Purcell: King Arthur (1691)
Gabrieli Consort & Players, Paul McCreesh
Concert: St John’s Smith Square, 30 October 2019
CD: Signum/Winged Lion SIGCD589. 2CD. 97’38
The new recording by the Gabrieli Consort & Players of Purcell’s King Arthur was launched at an impressive concert performance at St John’s, Smith Square. Lacking the two biggest-name singers from the recording (Carolyn Sampson and Roderick Williams), the concert was otherwise the same as the CD apart from the late replacement bass Robert Davies, standing in for Marcus Farnsworth and a smaller orchestra. Omitting all the spoken text of the original play, the music of King Arthur makes for a musically excellent, but texturally confusing, listen. None of the main characters of the King Arthur story appears. The music occurred at intervals during the play, generally as little masques, only occasionally as one-off songs responding to moments in the play.
Although you wouldn’t know it from the concert performance, the plot of the play is based around the mythical Ancient British King Arthur and his battle against the Saxons after their King, Oswald of Kent, captured Arthur’s fiancée Emmeline, a Cornish Princess. It was first performed in 1691. The concert programme notes did not include the plot of the play, although the CD book does, as a separate item, rather than in the flow of the sung text. It can also be found by scrolling down the Wikipedia entry here.
Although the Gabrielis have been performing King Arthur for decades, these performances are based on a new edition by Christopher Suckling (who was playing bass violin) and Paul McCreesh which intends to restore the original 1691 state. There is no single score of the work, and the surviving sources (none in Purcell’s own hand) throw up all sorts of problems.
The singers of the individual pieces are not named in the concert or CD notes, so there was some guesswork over who was who. Anna Dennis was the key soprano in the concert, notably with the lovely Fairest Isle, her grasp of period style apparent in her ornamentation during the second verse. Rowan Pierce also impressed as Cupid. Anna Dennis and Robert Davies were the Act IV lovers, with Jeremy Budd introducing them with his How happy the lover. I will resist the temptation to guess the CD singers, but I did find that excessive vibrato from several of them rather off-putting, something that wasn’t quite so obvious in the concert.

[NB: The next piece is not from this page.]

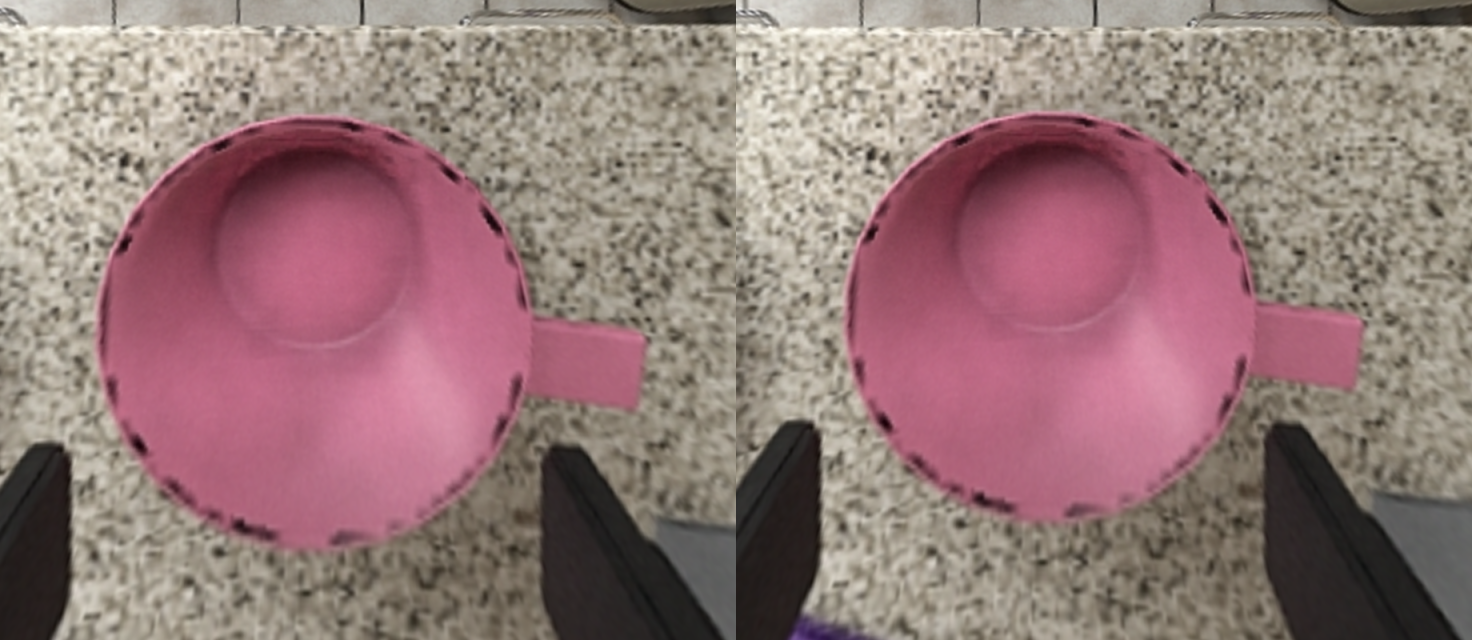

The orchestra for the concert was slightly smaller than on the CD with, for example, a single trumpeter rather than two. One of the most beautiful of the instrumental pieces is the Soft Music (from Bonduca) that opens Act IV. It is here that the exquisite tone of the strings is most clearly demonstrated, playing at a low, French pitch of A392 and with a bow-hold that made a significant difference to their articulation, and sounding rather like a consort of viols. It is followed by the gorgeous Two daughters of this aged stream who try to entice (the un-named) Arthur to bathe naked with them (for we are so) and the Passacaglia: How happy the lover. It is one of the finest musical sequences from the whole of the English late 17th-century era.
Another magical moment comes in the final Act when (unbeknown to the audience) King Arthur defeats Oswald but immediately offers him forgiveness. A masque is called for, opening with Aeolus, the god of the winds, who calms the winds with Ye blust’ring brethen of the skies, the second part of which (Serene and calm) features two recorders in a moment of instrumental inspiration.
The instrumental innovations, most of which came from the players themselves, are described in detail in the CD book. They include omitting the continuo group from most of the instrumental pieces, giving a more focussed sound to the string group. The wind instruments employed coarser, historically appropriate reeds, giving a more martial sound, apparent in the concert when an oboe had to cover for the missing second trumpet. The trumpet/s were valveless, instruments without holes, commissioned specifically for the project and made by the Gabrieli’s principal trumpeter Jean-Francois Madeuf.
Although it was performed as a concert version, there were some moment of ‘acting’, notably near the start with the chorus in Hither this way (the two sides of the chorus conflicting as to which way was intended) and near the end with the inevitable high jinks of the drinking song of Comus and the Peasants. Some of the usually overblown pieces were performed with commendable restraint. The Cold Genius (Ashley Riches), for example, managed to avoid the usual overacting, and there were no bucolic Borsetshire accents until the drinking song. That, however, did include an interjection from Paul McCreesh and some timely waiving of EUflags – concert finished about an hour before the most recent date that the UK was supposed to have left the EU!
Paul McCreesh’s direction was excellent. I liked the way he stood aside in the smaller-scale moments and letting his performers just get on with it. During the concert I did wonder if a little more time could have been allowed between the various musical moments – they did rather flow into each other. The CD book includes excellent articles about the instruments used and other performance issues, together with the full plot of the play. If you have strong views on vibrato, I suggest you listen to a few tracks before buying.